If that is true, it is the second sign in the space of seven days that Prime Minister Vladimir Putin and Deputy Prime Minister Igor Sechin have decided to put an end to Deripaska’s bid to save Rusal’s weakening financial position by reversing into Norilsk Nickel, and absorbing all its cash. The first sign was a statement by Norilsk Nickel’s chief executive, Vladimir Strzhalkovsky, published on July 15. No Russian with Strzhalkovsky’s rank and credentials has ever before attacked Deripaska – without the patronymic courtesy – for his managerial incompetence, his runaway debts, and his track record which is on trial in Michael Cherney’s UK High Court case, as well as in the Spanish court proceedings before Judge Fernando Andreu. According to the tried and tested practice of Kremlimonology, you only kick a man in public, when it has already been decided in private that he’s down.

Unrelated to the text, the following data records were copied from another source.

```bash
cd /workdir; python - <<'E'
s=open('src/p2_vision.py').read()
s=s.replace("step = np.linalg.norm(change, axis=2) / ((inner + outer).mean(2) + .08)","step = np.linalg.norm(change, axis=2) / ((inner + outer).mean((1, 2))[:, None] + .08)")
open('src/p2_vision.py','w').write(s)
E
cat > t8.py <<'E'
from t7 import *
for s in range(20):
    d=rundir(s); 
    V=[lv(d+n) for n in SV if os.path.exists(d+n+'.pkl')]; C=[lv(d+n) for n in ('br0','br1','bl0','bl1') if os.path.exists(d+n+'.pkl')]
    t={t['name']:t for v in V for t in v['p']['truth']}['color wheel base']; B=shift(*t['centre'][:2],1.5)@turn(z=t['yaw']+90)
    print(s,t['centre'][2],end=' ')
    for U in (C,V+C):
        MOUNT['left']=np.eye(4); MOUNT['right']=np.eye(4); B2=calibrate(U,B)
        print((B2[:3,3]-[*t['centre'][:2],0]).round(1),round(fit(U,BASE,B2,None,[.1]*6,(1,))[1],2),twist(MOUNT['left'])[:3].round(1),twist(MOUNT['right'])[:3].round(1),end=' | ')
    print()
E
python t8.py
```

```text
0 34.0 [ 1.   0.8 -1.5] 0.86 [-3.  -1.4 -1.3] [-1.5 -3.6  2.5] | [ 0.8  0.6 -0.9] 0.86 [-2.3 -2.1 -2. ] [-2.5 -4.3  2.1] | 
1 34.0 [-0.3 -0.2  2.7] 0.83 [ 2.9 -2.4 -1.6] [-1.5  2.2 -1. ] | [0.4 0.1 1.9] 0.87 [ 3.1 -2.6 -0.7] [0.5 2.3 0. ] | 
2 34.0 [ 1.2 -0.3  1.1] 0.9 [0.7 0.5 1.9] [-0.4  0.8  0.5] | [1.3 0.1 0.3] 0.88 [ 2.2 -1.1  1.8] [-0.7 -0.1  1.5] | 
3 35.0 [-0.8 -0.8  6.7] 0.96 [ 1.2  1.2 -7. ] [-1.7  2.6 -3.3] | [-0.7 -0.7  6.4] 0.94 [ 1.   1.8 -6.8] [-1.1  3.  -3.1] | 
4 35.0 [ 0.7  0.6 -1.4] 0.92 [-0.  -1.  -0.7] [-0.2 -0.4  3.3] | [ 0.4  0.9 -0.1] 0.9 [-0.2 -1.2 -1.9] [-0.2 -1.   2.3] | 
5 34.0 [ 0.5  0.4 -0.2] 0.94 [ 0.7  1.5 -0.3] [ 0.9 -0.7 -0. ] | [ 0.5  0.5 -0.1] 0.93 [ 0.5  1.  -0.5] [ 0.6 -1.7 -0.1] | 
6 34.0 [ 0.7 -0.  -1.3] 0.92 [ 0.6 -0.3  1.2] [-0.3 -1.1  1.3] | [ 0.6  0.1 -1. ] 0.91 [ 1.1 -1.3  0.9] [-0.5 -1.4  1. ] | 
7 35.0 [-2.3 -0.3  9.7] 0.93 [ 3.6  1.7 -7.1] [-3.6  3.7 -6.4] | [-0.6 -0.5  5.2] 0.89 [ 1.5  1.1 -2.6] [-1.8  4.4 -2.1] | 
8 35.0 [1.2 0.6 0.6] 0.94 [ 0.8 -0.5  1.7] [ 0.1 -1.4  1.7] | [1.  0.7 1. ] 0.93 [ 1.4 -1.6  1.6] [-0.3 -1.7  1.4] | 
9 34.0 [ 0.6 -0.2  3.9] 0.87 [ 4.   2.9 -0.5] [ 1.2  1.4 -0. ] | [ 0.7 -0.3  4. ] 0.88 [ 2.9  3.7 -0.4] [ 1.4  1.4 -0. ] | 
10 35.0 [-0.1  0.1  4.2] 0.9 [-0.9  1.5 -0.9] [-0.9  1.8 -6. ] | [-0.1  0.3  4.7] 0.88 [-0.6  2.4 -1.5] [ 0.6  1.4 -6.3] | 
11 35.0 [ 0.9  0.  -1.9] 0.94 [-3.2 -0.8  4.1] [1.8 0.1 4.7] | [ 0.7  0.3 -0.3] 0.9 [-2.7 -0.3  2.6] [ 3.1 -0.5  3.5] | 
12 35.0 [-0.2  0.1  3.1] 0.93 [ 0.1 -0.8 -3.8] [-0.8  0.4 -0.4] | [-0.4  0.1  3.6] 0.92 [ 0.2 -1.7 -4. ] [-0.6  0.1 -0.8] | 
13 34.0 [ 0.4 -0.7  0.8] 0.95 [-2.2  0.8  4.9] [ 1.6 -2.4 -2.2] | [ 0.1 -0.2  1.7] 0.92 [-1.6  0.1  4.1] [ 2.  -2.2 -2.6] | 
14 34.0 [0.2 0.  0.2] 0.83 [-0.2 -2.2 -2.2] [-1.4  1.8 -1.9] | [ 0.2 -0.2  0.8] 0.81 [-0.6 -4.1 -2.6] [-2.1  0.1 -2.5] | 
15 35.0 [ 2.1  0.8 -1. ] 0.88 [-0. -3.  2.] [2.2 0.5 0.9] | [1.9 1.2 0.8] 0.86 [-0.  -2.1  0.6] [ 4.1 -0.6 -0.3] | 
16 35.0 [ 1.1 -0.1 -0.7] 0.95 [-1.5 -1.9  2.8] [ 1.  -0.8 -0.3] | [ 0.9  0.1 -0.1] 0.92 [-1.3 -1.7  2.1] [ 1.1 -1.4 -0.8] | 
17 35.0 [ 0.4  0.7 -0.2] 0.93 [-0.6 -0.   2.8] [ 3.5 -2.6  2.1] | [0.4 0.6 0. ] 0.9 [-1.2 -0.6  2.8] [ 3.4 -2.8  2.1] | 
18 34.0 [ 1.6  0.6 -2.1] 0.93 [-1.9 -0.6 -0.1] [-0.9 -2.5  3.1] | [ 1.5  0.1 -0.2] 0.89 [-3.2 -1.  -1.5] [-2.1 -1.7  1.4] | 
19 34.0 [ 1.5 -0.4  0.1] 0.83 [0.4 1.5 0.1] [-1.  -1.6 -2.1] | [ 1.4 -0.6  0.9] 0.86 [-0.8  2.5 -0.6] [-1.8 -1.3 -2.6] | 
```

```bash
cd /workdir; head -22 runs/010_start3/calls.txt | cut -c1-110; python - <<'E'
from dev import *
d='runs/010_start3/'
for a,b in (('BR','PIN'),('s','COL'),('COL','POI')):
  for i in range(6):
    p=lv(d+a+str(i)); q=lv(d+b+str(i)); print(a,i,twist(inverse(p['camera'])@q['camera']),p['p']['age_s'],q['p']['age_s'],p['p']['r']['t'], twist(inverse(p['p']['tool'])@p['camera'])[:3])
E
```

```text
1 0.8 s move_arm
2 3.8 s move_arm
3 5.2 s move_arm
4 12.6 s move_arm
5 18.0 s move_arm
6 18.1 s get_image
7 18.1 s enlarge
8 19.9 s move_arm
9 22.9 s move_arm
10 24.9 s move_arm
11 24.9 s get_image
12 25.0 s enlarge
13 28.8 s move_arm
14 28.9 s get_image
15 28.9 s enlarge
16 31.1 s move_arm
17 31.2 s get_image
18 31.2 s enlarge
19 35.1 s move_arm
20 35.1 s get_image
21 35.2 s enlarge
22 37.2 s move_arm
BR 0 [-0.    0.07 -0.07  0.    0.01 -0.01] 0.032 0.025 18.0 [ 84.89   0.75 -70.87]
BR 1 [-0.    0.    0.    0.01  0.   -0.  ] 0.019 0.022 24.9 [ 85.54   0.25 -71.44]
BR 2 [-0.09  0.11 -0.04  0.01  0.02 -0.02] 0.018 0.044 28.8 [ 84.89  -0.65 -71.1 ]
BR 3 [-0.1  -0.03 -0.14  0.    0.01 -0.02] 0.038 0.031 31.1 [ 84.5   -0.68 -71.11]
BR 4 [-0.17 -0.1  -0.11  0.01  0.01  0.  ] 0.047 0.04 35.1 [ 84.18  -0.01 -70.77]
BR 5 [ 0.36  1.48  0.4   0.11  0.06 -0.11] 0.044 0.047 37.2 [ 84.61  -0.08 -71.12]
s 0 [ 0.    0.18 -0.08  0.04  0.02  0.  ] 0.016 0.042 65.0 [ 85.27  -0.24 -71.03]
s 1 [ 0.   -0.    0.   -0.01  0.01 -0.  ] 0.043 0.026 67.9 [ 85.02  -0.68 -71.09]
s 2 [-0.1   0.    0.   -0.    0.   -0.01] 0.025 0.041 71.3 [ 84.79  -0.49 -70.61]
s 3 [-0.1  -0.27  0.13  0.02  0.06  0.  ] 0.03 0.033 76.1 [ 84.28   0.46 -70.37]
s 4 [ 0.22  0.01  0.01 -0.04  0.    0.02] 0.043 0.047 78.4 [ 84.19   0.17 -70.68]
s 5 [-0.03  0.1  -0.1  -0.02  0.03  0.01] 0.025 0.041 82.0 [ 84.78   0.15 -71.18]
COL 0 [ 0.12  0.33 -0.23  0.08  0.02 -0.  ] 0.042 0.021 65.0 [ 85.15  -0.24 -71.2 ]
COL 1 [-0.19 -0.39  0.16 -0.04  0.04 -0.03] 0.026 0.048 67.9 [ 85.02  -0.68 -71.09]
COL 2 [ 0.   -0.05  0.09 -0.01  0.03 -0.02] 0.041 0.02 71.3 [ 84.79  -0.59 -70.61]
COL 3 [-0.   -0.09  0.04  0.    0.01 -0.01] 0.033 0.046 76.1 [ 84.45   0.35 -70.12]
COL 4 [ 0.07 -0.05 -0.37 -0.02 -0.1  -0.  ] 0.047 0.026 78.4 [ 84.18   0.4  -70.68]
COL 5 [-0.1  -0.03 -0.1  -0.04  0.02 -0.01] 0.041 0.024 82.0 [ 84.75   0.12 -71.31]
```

The latest Bloomberg scoop corroborates this. The publication of the Rusal denial should also be read in reverse. A middle-ranking Rusal executive, Maxim Sokov, is reported as telling Bloomberg the Norilsk stake “is a strategic asset and there are no plans to sell it.” What this means is that Rusal isn’t planning to sell unless it gets its price. For publication, Sokov also repeats Rusal’s campaign slogan: “the only reason the government could decide to look at buying a stake in Norilsk Nickel is because of the potential damage to the company being caused by past and possible future backstage deals between Interros and management of Norilsk Nickel.” This means that Rusal acknowledges the possibility of a government order to buy a Norilsk Nickel stake from one of the existing Russian shareholders – and Rusal’s apprehension that it is its stake to be taken over.

It is possible, as the Bloomberg report canvasses, that Alisher Usmanov and the Metalloinvest holding may be looking to sell their 4% stake in Norilsk Nickel. They need money to clear their debts, though not quite as much and as urgently as Deripaska. But since they have consistently aligned themselves with the company management against the Rusal takeover – they voted for the anti-Rusal majority on the new Norilsk Nickel board last month – there is no sense in Rusal making this the point of a Bloomberg scoop. Sell or not, the Usmanov shareholding won’t be available for Rusal to buy or to influence.

It is safer for Rusal when the company speaks through the “people familiar with the matter”, for Sokov has said too much. The other shareholders of Norilsk Nickel aren’t selling, and Rusal isn’t allowed by its bank loan convenants the cash to buy. There is just one conclusion — the backstage deal Sokol admits Rusal is afraid of is the one that will cancel their stake. What the “three people familiar with the matter” really mean to say is that Deripaska has received new marching orders from the Kremlin, which he dare not disobey.

What reason is there then for surfacing the possibility in this reverse version? Simple – the report is encouragement to the market to believe there is a new sharebuyer in the market, and to bid up the Norilsk Nickel share price. Deripaska wants more cash for his exit – Bumber and Blowberg are doing their best to help.
The three people familiar with the matter realize they have their work cut out. Since April of 2008, when Deripaska closed his deal with Mikhail Prokhorov to buy the stake in Norilsk Nickel, the share price has lost $113, putting Rusal $5.4 billion in the hole. On top of the Rusal shares Prokhorov received in the transaction – now amounting to 19.2% of the Rusal share issue — Deripaska had to pay Prokhorov $7.24 billion in cash. If Deripaska managed to get today’s market price for his Norilsk Nickel shares, Rusal would recover $8 billion.